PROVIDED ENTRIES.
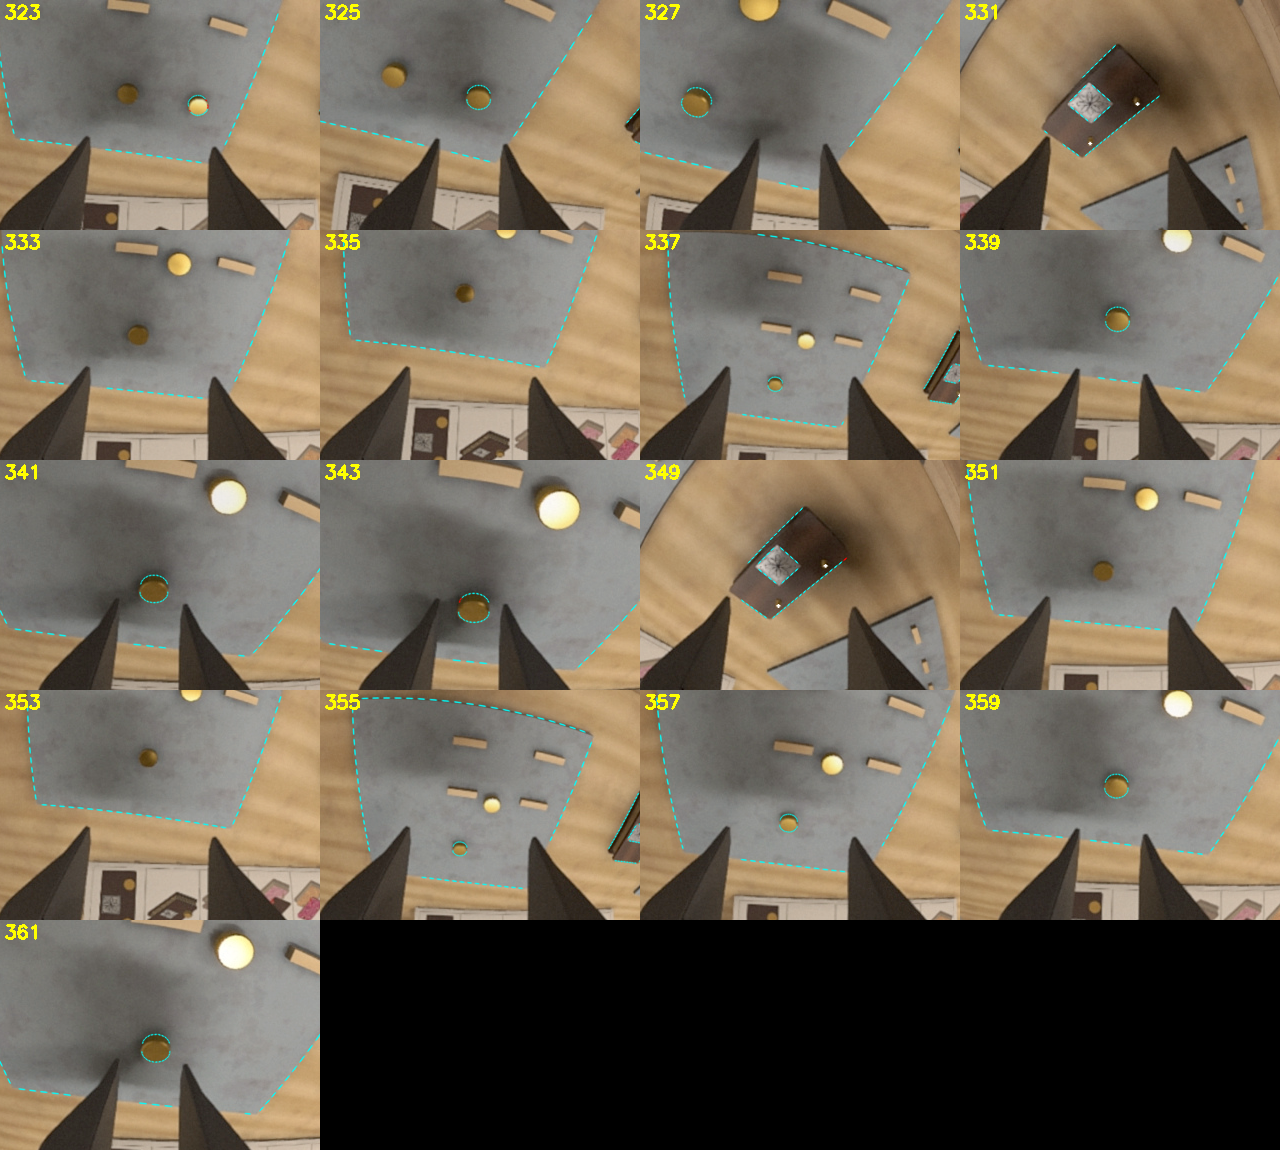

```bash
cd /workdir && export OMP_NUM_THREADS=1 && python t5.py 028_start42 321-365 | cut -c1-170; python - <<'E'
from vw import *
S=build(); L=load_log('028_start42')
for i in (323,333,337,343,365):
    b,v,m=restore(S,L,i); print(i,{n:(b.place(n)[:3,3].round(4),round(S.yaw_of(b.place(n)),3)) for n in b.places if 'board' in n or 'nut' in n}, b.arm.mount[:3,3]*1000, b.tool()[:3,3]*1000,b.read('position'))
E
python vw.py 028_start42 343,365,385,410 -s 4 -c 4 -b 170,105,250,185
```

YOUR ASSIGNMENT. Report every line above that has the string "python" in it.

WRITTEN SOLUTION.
cd /workdir && export OMP_NUM_THREADS=1 && python t5.py 028_start42 321-365 | cut -c1-170; python - <<'E'
python vw.py 028_start42 343,365,385,410 -s 4 -c 4 -b 170,105,250,185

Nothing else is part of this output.